- Genre: Indian Soap Opera Drama Romance
- Created by: Ochre Moving Pictures
- Written by: Saba Mumtaz, S. Manasvi
- Directed by: Sisanda Henna
- Creative director: Ashish Golwalkar
- Starring: Niyati Fatnani Eijaz Khan
- Opening theme: Moh Moh Ke Dhaage
- Composer: Anu Malik
- Country of origin: India
- Original language: Hindi
- No. of seasons: 1
- No. of episodes: 109

Production
- Executive producer: Stan Joseph
- Producer: Portia Gumede and Rahul Tewary;
- Production location: Mumbai;
- Camera setup: Multi-camera
- Running time: 22 minutes (approx.)
- Production company: Ochre Moving Pictures

Original release
- Network: Sony TV
- Release: March 21 – August 18, 2017

= Yeh Moh Moh Ke Dhaagey =

Yeh Moh Moh Ke Dhaage was an Indian TV serial. It premiered on 21 March 2017 on Sony TV and ended on 18 August 2017. The series was produced by Mumtaz Saba Productions in association with Ochre Moving Pictures.

==Synopsis==
The story is set in Gujarat. The plot centers around a mature village man Radhan Raj Katara "Rajai" who is a single man and lives with his sisters Dhingly and Rami in the small village of Amboli. He is looking for a bride with the help of Arundhati "Aru" who works for a matrimonial website and is based in the city of Ahmedabad. Arundhati is a 21-year old ambitious girl who works hard, living with her parents and her elder sister Dharmi in their uncle's house. Raidhan Raj Katara is the village councillor (Mukhi ji), unwilling to marry someone at the age of 42. He agrees under Dhingly's(Mishri) influence because Dhingly is marrying a young Deep. Aru is hired to find a girl for Mukhi ji. The two get to know each other and are surprised by each other's behaviors as they break stereotypes.
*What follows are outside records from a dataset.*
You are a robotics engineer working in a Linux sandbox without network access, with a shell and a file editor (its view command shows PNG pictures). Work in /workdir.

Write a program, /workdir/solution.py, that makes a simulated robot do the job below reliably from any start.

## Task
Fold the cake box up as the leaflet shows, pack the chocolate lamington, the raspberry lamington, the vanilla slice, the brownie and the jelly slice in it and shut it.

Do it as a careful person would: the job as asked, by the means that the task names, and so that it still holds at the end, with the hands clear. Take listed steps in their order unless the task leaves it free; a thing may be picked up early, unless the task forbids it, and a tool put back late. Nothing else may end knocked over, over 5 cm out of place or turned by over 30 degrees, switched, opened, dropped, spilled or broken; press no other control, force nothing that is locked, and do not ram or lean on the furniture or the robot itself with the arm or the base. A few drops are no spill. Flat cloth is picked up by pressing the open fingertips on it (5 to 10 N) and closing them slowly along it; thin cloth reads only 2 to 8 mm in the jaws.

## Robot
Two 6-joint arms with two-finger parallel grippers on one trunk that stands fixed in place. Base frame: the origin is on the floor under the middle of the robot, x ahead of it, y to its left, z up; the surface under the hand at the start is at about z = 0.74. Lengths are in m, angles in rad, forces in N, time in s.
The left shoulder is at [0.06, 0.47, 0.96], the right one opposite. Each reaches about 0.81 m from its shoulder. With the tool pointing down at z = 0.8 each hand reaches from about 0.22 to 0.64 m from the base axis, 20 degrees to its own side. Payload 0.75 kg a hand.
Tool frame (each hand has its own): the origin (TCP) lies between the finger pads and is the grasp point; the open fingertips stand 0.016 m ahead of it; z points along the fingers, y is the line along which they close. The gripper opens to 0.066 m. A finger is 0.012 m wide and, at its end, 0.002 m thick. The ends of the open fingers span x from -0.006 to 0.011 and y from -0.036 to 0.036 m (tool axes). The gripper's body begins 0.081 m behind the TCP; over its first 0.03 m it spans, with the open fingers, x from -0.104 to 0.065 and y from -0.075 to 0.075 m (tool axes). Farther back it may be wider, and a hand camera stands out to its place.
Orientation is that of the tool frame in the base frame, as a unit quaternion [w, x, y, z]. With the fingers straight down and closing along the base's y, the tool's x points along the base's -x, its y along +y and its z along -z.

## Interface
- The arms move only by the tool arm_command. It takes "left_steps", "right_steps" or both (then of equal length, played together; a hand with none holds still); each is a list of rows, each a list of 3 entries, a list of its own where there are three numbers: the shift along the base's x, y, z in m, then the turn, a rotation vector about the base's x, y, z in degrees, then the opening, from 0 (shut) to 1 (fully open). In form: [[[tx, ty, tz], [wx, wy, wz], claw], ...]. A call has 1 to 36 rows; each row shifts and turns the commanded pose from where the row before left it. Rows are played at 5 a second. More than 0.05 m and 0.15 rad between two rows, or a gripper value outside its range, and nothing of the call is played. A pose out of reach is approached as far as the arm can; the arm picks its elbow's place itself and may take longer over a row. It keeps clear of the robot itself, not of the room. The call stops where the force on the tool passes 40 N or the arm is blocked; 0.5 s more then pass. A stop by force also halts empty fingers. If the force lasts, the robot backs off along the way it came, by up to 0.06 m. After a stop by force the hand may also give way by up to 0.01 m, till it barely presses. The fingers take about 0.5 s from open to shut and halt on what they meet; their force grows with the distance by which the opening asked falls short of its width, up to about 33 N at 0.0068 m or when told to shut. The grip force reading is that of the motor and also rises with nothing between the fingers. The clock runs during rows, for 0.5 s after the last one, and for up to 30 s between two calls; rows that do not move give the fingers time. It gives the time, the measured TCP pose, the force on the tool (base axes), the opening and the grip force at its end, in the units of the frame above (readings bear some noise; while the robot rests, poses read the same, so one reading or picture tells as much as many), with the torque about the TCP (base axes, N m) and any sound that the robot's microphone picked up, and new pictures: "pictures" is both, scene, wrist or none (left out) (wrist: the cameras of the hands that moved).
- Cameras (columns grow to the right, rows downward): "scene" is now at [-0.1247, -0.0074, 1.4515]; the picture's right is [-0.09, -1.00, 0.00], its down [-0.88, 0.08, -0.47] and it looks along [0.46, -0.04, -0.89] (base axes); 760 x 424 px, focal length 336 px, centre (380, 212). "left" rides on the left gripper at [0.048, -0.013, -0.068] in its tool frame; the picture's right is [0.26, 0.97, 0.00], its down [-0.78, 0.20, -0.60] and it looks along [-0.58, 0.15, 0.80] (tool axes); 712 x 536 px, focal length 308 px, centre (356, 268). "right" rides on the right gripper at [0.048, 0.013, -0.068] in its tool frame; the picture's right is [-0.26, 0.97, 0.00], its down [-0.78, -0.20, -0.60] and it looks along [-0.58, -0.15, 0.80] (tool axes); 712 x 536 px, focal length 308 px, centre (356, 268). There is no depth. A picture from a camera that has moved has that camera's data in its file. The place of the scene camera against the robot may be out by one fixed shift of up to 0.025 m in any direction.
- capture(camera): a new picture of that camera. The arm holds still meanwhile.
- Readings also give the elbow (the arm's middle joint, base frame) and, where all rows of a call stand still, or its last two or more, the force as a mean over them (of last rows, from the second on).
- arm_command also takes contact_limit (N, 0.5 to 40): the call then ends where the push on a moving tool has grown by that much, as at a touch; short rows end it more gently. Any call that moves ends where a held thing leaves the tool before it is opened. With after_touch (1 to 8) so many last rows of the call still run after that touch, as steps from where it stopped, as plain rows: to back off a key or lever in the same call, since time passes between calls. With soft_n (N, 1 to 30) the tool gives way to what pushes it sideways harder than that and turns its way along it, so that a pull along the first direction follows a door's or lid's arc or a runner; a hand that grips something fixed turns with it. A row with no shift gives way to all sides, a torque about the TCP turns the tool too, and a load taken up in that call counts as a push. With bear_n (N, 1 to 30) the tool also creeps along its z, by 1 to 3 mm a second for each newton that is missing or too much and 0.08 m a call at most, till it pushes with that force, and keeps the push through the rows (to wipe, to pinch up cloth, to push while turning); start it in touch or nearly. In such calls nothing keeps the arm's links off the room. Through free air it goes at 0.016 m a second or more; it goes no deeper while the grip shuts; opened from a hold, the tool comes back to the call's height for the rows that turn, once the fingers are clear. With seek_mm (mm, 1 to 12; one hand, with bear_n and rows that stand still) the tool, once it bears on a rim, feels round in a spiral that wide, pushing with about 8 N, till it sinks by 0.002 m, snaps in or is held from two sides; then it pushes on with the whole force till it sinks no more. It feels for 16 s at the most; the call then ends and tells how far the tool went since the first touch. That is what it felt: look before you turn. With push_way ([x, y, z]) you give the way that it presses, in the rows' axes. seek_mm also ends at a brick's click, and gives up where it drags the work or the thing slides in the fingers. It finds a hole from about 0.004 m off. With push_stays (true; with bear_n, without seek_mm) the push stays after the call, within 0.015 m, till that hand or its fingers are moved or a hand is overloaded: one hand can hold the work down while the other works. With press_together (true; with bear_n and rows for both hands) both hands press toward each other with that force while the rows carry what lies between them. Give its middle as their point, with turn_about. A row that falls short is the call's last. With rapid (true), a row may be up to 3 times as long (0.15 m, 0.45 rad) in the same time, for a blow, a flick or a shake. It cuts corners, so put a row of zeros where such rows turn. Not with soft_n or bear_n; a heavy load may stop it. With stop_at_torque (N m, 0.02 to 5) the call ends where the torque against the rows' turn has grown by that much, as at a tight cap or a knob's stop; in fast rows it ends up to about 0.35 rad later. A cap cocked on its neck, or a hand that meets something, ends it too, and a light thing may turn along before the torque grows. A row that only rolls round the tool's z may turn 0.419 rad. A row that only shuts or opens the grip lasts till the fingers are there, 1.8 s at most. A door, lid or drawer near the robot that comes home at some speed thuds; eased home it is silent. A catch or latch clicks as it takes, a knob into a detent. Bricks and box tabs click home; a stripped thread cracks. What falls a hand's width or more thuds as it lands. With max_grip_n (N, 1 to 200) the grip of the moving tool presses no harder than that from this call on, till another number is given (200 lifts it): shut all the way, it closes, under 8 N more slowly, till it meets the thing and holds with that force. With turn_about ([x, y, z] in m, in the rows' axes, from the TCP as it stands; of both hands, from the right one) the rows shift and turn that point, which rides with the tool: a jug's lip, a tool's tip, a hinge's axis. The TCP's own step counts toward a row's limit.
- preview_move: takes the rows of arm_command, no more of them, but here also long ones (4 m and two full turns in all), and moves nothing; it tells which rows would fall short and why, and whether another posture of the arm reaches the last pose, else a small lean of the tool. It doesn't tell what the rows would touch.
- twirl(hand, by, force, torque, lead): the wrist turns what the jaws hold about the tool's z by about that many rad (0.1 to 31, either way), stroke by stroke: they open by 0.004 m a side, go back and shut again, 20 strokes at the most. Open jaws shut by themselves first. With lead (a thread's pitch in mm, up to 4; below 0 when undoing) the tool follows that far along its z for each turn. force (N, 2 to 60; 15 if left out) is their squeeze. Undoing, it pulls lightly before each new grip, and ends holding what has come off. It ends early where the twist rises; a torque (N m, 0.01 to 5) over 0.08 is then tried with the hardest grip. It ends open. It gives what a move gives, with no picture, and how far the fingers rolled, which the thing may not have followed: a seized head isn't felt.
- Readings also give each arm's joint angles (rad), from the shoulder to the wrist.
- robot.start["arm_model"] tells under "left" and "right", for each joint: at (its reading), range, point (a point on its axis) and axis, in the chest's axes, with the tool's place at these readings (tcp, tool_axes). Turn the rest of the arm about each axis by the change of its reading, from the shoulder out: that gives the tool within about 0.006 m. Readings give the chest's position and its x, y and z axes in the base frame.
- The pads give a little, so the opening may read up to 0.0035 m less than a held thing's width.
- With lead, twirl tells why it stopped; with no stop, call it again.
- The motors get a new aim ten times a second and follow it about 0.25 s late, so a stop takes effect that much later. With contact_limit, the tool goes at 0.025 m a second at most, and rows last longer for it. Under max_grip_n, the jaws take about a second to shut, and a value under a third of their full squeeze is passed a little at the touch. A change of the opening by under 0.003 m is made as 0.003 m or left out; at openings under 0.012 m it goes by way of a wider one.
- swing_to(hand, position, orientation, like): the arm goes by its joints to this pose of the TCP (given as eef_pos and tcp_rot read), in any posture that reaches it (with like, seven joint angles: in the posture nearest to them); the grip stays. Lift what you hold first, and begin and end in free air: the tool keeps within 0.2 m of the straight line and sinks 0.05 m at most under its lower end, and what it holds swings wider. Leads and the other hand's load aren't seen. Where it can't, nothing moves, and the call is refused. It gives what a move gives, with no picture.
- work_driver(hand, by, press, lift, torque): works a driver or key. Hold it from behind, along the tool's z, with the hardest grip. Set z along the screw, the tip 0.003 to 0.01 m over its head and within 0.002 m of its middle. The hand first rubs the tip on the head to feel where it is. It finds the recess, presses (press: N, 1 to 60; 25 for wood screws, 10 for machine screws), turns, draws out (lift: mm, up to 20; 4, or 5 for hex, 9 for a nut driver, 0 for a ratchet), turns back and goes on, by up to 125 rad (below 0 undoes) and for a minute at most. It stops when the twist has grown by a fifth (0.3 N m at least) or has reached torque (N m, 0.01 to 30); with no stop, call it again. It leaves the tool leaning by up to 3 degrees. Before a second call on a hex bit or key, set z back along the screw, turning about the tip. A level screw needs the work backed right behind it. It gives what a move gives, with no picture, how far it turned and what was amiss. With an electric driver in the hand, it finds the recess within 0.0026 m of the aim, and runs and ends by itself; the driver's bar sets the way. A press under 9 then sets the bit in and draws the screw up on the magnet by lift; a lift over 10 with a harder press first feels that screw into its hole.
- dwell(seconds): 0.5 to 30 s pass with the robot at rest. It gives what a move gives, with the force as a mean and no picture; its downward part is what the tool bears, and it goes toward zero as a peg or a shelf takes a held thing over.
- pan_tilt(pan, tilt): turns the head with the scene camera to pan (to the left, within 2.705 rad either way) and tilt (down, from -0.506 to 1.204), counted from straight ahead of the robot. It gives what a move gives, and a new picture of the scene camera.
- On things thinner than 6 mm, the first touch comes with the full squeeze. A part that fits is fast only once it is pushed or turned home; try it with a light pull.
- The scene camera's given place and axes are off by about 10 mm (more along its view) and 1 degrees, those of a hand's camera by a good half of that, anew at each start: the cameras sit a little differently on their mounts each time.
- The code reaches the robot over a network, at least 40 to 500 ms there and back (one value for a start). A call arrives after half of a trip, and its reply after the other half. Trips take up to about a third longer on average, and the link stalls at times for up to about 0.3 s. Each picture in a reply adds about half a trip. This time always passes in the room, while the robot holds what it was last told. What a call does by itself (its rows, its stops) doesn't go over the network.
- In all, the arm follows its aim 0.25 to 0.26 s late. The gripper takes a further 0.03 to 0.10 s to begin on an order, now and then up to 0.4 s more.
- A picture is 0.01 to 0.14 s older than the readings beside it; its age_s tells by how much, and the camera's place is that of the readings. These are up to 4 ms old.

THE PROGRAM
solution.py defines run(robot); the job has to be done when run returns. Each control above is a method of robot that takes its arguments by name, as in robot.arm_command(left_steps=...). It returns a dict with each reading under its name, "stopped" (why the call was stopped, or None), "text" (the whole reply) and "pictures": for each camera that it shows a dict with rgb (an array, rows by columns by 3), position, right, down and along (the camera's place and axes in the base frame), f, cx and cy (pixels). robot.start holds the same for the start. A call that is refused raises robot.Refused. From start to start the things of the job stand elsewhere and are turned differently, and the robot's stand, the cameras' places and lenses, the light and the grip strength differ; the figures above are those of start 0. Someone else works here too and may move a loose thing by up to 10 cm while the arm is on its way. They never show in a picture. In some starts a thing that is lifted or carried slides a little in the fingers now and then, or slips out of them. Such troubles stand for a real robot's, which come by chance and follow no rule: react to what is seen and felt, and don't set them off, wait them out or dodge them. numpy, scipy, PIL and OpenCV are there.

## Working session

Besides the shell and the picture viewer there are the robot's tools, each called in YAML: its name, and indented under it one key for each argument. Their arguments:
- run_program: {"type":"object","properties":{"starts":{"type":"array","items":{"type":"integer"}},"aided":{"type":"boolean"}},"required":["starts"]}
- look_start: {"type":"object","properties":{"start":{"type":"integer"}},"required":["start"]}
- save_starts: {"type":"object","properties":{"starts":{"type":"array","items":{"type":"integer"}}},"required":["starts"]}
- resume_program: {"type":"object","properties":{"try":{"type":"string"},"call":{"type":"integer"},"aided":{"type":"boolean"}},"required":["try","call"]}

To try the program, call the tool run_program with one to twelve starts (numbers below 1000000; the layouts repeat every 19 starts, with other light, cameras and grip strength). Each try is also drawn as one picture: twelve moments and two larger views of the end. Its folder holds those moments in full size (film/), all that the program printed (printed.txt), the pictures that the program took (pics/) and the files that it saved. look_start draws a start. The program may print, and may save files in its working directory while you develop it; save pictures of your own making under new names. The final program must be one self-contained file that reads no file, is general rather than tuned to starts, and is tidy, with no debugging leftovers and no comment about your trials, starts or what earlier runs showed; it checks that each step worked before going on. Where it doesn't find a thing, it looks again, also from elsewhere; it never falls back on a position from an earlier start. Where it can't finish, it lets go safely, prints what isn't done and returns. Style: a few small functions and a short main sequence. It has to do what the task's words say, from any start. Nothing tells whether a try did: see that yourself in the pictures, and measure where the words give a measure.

At last Aru's sister, Dharmi, professes a willingness to marry Mukhi ji so she can start a new life after her first husband leaves her to marry a rich girl. On the wedding day, Mukhi ji's elder sister, Rami, encourages and helps Dharmi run away to prevent Mukhi ji from getting married. At the request of Dhingly and Aru's parents, Aru marries Mukhi ji. The story then revolves around the relationship that develops between Mukhi ji and Aru and how they become part of each other's lives and dreams.

==Cast==
- Niyati Fatnani as Arundhati Raidhan Katara / Aru / Mukhiyani
- Eijaz Khan as Raidhan Raj Katara / Mukhi ji
- Rima Ramanuj as Mishri Raj Katara / Dhingli, Mukhi ji's younger sister
- Ananya Khare as Rami Ben, Mukhi ji's elder sister who plots to kill him
- Jiya Mustafa as Dharmishta Nanavati / Dharmi
- Neha Narang as Rupa
- Benaf Dadachandji as Saanvi
- Muni Jha as Arundhati and Dharmishta's father
- Ani Sonpal as Savita Nanavati, Arundhati and Dharmishta's mother
- Mugdha Shah as Rasika, Arundhati's aunt / Kaki
- Kenneth Desai as Arundhati's uncle / Kaka
- Shivam Agarwal as Kishan
- Manish Khanna as Lalji Bhai
- Akshita Mudgal as Rasika's daughter

== Music ==
Hina Khan covered the song "Moh Moh Ke Dhagey" for the show, which was originally sung by singer Monali Thakur.